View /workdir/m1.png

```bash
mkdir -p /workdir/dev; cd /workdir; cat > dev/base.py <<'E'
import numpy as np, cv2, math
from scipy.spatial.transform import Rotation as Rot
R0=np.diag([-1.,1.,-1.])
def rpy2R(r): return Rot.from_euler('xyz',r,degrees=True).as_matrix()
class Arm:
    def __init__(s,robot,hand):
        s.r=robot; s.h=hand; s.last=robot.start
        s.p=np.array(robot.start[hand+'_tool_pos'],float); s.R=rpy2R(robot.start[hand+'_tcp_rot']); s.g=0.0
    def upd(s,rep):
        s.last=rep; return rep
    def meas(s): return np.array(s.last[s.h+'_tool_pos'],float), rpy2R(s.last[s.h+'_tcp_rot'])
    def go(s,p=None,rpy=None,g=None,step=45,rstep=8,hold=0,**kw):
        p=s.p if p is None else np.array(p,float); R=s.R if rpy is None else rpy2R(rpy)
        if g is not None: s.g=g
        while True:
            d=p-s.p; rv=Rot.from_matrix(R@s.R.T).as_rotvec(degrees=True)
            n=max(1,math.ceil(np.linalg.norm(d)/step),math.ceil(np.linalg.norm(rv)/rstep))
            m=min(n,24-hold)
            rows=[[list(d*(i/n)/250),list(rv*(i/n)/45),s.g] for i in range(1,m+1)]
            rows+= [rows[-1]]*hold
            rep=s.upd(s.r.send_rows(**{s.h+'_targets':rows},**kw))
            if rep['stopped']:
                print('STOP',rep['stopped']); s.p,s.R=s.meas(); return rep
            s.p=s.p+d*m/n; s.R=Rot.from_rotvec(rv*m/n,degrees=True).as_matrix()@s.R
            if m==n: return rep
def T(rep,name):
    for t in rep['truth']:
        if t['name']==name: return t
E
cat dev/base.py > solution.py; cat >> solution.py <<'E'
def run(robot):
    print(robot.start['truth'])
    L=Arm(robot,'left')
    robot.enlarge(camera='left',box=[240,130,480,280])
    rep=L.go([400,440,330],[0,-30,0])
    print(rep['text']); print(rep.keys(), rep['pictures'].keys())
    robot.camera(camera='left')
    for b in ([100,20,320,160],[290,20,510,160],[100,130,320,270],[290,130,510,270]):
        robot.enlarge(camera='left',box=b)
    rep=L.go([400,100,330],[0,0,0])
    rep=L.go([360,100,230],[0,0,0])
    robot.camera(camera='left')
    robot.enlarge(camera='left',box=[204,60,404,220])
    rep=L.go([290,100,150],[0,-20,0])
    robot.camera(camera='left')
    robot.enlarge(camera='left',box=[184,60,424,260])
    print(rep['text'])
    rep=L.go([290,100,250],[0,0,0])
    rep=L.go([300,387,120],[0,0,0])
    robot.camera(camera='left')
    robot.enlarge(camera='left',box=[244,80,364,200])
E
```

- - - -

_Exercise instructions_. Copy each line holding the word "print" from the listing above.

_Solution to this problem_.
                print('STOP',rep['stopped']); s.p,s.R=s.meas(); return rep
    print(robot.start['truth'])
    print(rep['text']); print(rep.keys(), rep['pictures'].keys())
    print(rep['text'])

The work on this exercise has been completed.